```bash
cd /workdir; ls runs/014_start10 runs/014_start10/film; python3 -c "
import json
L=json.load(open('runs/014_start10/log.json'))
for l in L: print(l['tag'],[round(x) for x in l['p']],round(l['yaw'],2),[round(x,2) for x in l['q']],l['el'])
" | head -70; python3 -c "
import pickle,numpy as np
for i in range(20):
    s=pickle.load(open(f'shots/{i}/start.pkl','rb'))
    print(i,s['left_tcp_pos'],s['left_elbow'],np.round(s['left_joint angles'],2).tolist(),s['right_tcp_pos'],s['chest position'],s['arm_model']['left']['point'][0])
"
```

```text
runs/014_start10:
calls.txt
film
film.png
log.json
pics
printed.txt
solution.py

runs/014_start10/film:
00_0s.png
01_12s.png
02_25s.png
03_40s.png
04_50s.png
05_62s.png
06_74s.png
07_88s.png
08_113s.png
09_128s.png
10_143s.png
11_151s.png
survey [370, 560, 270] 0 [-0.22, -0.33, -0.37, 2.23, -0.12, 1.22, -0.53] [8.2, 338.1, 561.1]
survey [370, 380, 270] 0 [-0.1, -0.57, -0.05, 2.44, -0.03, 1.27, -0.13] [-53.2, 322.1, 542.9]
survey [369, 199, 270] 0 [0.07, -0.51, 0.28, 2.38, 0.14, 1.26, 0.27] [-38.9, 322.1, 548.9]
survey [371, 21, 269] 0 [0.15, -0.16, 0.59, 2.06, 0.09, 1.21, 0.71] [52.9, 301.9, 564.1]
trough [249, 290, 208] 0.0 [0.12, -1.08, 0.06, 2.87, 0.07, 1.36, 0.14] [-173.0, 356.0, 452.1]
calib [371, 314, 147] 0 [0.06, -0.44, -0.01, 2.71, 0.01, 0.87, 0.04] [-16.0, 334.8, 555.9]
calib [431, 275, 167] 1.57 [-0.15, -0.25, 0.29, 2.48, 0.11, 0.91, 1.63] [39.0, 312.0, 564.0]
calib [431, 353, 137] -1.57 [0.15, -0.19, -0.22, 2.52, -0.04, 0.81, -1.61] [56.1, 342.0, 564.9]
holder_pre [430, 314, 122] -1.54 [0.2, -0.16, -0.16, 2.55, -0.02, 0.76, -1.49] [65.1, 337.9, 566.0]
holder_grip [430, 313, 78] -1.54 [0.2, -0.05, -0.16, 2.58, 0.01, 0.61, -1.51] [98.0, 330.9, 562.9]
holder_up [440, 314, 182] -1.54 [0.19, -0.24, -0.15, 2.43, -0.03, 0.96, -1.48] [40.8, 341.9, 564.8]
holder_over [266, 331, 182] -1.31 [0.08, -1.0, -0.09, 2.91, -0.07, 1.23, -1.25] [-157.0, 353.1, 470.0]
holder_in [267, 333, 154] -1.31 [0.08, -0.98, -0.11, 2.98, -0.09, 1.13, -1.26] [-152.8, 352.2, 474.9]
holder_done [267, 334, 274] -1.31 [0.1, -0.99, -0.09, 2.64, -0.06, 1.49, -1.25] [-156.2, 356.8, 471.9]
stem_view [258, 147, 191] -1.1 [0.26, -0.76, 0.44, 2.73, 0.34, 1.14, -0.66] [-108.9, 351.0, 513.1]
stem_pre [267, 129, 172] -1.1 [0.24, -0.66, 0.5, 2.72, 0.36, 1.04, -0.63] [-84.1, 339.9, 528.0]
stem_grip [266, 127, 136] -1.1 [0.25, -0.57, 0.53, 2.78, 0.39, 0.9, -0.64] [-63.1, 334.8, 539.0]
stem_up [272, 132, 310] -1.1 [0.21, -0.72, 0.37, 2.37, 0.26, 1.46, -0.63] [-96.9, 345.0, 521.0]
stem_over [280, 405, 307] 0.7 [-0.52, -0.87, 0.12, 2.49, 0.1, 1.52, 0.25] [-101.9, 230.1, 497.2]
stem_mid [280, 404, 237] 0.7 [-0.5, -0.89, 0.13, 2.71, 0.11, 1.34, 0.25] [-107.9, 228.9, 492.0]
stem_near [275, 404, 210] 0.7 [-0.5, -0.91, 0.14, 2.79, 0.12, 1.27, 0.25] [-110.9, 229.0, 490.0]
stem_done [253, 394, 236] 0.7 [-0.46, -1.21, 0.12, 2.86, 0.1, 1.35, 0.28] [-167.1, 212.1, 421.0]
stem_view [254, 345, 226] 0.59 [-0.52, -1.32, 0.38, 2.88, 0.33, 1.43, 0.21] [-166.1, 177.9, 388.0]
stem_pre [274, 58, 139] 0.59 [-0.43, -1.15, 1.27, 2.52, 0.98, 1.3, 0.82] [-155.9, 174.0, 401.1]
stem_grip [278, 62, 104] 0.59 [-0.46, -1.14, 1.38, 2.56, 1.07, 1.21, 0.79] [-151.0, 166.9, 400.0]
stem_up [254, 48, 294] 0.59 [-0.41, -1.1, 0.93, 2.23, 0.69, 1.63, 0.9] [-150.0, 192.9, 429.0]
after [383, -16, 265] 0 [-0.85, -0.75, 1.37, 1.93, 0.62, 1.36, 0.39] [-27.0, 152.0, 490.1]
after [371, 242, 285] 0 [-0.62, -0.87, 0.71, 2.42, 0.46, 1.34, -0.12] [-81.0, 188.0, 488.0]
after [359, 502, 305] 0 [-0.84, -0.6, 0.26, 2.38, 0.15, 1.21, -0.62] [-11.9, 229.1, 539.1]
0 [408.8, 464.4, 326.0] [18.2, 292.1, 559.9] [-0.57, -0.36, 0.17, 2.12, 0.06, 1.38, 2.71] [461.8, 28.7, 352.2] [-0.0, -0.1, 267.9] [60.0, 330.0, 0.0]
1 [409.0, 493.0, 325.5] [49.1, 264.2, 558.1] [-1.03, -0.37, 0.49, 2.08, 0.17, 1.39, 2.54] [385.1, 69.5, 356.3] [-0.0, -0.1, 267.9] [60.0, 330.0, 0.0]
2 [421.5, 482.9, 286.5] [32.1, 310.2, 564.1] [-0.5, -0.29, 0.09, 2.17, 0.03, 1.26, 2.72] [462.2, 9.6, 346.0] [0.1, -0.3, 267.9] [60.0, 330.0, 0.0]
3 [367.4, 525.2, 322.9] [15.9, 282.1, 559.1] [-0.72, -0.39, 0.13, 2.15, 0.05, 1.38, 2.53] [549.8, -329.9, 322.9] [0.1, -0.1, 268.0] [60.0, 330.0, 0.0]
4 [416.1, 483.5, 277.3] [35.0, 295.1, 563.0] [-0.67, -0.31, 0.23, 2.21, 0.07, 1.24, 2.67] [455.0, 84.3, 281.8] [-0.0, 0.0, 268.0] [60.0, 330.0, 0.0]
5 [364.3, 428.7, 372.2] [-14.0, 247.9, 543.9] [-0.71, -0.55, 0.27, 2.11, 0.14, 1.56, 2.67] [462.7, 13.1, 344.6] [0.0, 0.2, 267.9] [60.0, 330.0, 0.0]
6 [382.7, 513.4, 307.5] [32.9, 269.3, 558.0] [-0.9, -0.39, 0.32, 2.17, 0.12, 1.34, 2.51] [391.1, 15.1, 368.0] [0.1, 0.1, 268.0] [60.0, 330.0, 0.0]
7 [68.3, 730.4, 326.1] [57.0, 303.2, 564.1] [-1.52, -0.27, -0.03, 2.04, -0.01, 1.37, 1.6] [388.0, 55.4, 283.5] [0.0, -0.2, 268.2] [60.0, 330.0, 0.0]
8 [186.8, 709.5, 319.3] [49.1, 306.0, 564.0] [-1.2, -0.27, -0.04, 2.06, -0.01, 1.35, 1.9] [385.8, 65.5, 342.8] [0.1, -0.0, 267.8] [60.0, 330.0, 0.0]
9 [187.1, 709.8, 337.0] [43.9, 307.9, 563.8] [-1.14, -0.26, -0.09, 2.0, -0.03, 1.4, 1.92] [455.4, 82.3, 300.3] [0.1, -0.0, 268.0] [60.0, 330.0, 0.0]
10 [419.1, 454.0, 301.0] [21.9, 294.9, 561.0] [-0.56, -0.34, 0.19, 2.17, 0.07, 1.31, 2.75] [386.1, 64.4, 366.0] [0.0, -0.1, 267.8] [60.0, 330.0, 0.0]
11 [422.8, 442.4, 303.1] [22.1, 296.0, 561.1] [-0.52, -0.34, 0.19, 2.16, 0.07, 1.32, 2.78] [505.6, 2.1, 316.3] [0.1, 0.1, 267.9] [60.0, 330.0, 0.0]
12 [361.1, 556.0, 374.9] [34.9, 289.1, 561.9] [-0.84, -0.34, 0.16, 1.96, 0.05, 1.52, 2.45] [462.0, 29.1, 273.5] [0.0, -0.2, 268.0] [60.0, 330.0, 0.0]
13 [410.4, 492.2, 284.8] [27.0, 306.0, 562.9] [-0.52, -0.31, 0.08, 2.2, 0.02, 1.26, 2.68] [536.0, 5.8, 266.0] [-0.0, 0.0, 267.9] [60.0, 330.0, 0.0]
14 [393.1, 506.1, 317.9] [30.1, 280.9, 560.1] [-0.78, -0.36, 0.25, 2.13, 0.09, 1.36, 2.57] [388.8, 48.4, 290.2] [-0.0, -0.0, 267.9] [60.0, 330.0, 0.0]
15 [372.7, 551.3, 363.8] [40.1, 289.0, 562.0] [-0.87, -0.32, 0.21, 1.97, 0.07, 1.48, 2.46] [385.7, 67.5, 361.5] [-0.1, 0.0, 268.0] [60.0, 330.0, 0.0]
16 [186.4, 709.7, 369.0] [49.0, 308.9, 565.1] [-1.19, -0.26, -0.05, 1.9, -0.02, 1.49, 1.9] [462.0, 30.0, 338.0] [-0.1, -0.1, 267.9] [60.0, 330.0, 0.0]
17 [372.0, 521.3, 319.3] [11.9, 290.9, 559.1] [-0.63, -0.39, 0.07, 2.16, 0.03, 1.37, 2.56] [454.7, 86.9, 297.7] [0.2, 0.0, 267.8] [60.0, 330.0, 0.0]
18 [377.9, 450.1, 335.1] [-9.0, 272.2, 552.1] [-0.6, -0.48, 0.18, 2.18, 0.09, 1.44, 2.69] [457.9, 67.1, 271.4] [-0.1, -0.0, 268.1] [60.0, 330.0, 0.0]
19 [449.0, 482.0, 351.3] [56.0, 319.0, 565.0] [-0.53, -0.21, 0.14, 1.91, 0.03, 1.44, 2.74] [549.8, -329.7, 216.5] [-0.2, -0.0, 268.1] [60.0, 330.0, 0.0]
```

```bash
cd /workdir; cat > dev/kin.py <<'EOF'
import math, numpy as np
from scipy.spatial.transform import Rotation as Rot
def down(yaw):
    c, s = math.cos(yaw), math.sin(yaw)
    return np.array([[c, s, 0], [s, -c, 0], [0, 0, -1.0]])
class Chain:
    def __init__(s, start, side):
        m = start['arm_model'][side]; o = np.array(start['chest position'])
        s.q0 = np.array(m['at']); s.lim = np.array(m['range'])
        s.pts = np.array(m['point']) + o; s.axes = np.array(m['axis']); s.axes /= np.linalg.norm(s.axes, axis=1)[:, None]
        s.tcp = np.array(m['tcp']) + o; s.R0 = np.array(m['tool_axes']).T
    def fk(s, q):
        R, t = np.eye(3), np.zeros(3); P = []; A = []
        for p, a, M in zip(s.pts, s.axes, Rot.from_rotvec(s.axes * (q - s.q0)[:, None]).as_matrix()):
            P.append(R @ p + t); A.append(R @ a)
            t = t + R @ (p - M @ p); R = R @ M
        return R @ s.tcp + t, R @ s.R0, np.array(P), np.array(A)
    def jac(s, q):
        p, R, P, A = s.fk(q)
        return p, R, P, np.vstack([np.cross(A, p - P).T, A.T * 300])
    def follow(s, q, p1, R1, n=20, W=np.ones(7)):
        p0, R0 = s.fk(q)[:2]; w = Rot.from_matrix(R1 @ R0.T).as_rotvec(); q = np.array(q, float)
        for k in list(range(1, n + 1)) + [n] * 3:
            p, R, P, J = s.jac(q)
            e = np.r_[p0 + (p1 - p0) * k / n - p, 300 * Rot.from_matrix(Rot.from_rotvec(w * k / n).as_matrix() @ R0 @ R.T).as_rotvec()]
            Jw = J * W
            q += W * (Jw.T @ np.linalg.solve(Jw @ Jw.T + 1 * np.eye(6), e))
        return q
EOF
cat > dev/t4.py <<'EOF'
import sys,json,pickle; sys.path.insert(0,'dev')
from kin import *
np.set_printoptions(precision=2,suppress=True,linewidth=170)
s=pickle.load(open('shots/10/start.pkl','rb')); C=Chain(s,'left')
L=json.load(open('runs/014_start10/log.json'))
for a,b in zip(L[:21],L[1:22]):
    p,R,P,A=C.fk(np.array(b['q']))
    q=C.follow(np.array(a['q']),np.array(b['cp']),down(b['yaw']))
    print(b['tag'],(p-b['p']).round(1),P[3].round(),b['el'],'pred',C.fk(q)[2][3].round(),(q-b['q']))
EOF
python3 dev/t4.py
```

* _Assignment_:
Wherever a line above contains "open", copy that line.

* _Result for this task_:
L=json.load(open('runs/014_start10/log.json'))
    s=pickle.load(open(f'shots/{i}/start.pkl','rb'))
s=pickle.load(open('shots/10/start.pkl','rb')); C=Chain(s,'left')
L=json.load(open('runs/014_start10/log.json'))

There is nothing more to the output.